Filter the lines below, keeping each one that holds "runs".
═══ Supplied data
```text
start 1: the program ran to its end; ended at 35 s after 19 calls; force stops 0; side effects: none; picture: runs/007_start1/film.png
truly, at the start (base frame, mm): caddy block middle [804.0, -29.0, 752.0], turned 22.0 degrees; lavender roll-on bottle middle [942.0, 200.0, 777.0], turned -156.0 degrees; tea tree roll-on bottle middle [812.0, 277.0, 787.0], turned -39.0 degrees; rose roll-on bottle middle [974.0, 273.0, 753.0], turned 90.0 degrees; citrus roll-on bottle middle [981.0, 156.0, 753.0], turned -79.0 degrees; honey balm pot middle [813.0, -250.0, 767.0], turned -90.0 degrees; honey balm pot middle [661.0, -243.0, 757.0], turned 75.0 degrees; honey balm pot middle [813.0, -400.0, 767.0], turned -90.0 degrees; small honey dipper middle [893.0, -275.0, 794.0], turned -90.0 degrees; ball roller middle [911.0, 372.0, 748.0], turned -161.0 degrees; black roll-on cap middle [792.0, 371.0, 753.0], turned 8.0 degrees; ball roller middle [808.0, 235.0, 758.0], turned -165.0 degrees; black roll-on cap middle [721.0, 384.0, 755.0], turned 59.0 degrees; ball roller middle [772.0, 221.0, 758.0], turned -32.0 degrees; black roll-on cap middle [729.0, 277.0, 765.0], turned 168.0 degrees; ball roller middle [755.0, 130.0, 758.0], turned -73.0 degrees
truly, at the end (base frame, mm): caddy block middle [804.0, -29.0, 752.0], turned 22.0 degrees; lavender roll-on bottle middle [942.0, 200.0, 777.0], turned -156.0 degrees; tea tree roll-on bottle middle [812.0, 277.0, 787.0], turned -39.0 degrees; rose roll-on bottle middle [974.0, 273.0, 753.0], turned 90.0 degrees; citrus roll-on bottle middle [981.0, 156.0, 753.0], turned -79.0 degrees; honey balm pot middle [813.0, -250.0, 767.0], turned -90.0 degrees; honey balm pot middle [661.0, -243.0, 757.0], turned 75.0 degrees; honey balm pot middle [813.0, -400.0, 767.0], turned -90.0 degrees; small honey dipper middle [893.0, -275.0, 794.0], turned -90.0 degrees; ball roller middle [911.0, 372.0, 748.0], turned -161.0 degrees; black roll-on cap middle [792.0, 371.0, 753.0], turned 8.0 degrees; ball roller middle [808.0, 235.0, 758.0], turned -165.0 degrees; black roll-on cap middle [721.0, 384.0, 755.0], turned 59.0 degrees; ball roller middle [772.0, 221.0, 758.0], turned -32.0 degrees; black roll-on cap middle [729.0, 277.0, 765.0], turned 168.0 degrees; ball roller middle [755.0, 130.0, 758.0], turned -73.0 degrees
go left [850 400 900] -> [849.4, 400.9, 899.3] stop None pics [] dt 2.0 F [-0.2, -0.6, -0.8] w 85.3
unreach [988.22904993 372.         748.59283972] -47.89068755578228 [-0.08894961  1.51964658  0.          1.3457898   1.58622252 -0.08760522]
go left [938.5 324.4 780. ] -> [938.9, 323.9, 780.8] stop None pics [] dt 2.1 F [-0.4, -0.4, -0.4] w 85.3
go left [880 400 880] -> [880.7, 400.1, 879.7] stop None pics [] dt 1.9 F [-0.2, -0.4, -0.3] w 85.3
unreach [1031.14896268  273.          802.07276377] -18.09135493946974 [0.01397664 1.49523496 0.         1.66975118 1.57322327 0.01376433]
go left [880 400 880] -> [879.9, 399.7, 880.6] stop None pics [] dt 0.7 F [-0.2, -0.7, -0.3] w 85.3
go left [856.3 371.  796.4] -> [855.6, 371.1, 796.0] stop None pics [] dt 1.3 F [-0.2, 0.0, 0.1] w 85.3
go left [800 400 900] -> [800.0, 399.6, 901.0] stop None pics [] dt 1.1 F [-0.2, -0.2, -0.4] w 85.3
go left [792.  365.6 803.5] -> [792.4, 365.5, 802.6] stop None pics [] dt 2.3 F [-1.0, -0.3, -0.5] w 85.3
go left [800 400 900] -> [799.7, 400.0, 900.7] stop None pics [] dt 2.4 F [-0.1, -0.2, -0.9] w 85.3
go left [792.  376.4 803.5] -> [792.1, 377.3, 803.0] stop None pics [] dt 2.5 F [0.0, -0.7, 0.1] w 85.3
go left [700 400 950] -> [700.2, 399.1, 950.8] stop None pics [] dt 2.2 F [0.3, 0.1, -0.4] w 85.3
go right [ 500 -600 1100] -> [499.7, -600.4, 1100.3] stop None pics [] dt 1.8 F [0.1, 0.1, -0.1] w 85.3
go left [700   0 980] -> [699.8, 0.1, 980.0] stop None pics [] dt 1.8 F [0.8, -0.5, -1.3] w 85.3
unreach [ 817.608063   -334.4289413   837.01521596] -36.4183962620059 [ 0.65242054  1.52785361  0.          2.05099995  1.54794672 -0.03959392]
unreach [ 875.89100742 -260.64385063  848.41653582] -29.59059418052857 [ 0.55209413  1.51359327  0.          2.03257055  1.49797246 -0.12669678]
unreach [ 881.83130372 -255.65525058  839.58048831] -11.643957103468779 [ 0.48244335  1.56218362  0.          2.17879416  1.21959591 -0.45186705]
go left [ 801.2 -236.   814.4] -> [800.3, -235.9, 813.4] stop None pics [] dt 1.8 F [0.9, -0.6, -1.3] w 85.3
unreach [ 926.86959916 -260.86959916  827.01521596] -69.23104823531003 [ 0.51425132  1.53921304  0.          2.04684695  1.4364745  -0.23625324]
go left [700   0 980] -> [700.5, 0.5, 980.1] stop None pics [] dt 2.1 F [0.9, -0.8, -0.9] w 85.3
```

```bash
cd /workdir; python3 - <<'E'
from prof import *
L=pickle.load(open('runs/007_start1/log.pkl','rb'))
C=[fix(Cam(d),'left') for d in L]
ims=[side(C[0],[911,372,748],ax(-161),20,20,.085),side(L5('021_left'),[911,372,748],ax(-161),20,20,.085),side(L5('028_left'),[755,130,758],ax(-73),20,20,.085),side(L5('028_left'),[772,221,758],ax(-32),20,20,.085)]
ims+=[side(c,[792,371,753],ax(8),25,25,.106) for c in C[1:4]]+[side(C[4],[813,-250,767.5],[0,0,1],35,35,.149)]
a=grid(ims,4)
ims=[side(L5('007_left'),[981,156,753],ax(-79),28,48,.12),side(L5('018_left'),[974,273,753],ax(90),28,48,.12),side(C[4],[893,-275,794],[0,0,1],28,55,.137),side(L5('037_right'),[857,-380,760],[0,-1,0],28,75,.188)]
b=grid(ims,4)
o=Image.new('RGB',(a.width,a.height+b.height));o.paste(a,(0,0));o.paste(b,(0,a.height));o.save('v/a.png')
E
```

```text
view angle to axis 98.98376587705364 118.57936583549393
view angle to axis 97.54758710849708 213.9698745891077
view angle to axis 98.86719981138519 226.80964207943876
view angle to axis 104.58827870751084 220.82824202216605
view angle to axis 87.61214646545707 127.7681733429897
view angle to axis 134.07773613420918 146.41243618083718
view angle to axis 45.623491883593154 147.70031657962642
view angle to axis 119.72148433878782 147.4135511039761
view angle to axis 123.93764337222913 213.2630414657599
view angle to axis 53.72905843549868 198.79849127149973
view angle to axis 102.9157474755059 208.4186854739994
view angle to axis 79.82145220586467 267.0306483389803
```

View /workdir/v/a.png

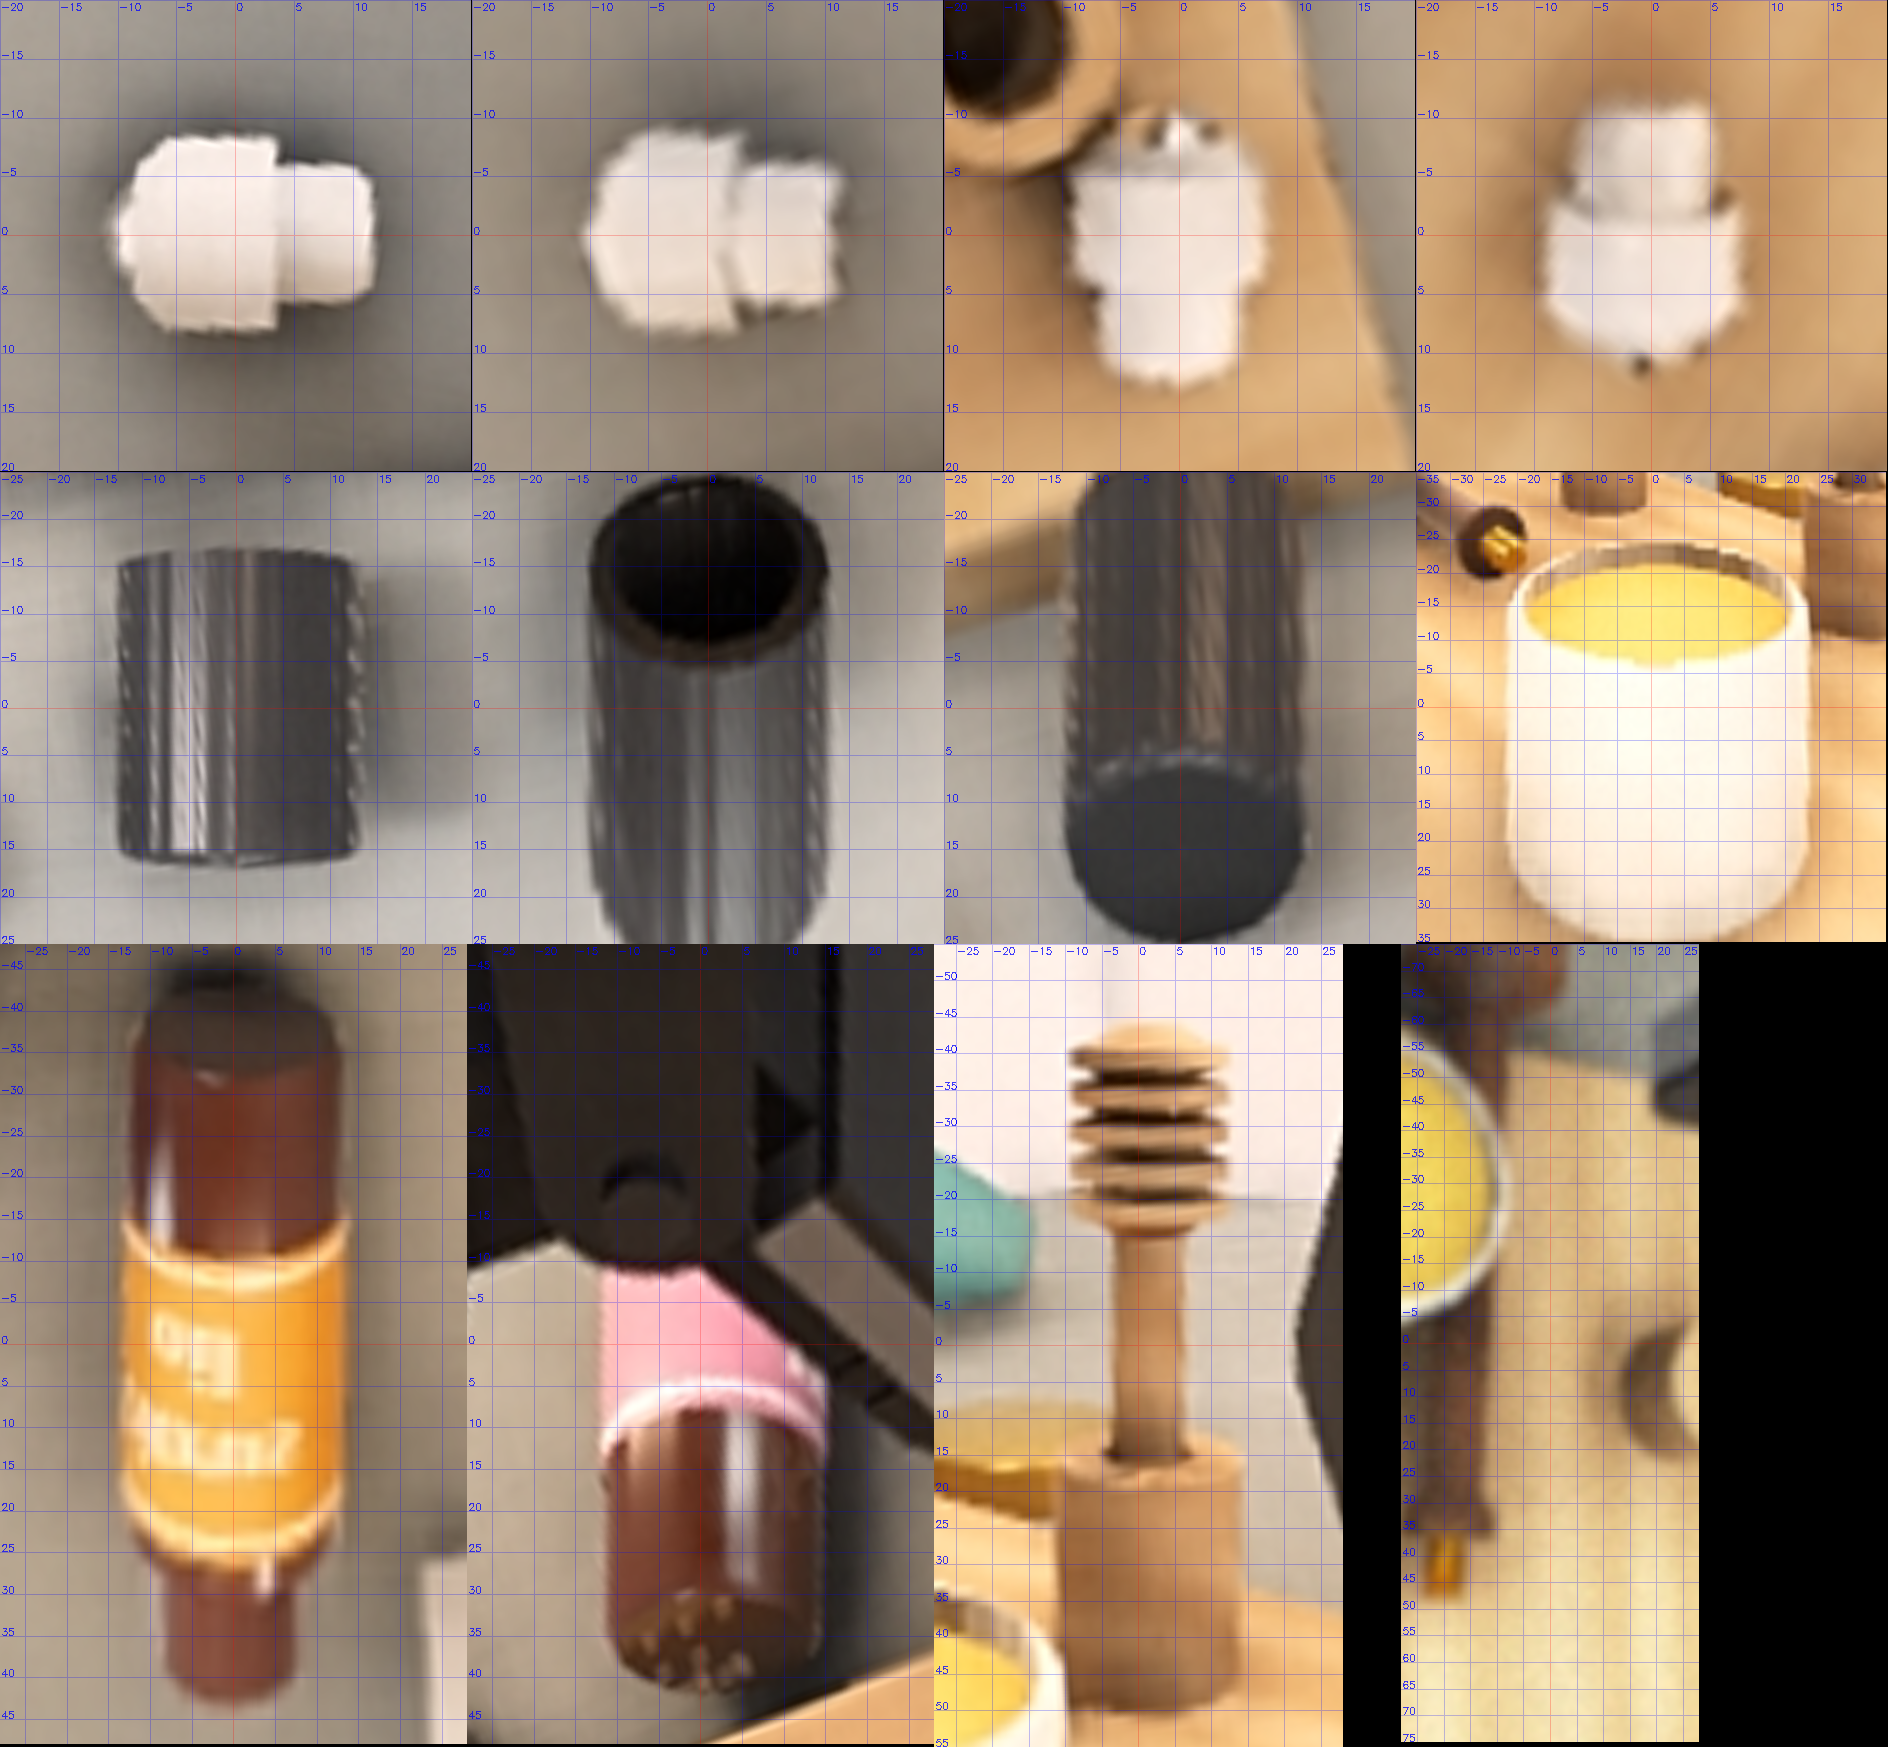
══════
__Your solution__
start 1: the program ran to its end; ended at 35 s after 19 calls; force stops 0; side effects: none; picture: runs/007_start1/film.png
L=pickle.load(open('runs/007_start1/log.pkl','rb'))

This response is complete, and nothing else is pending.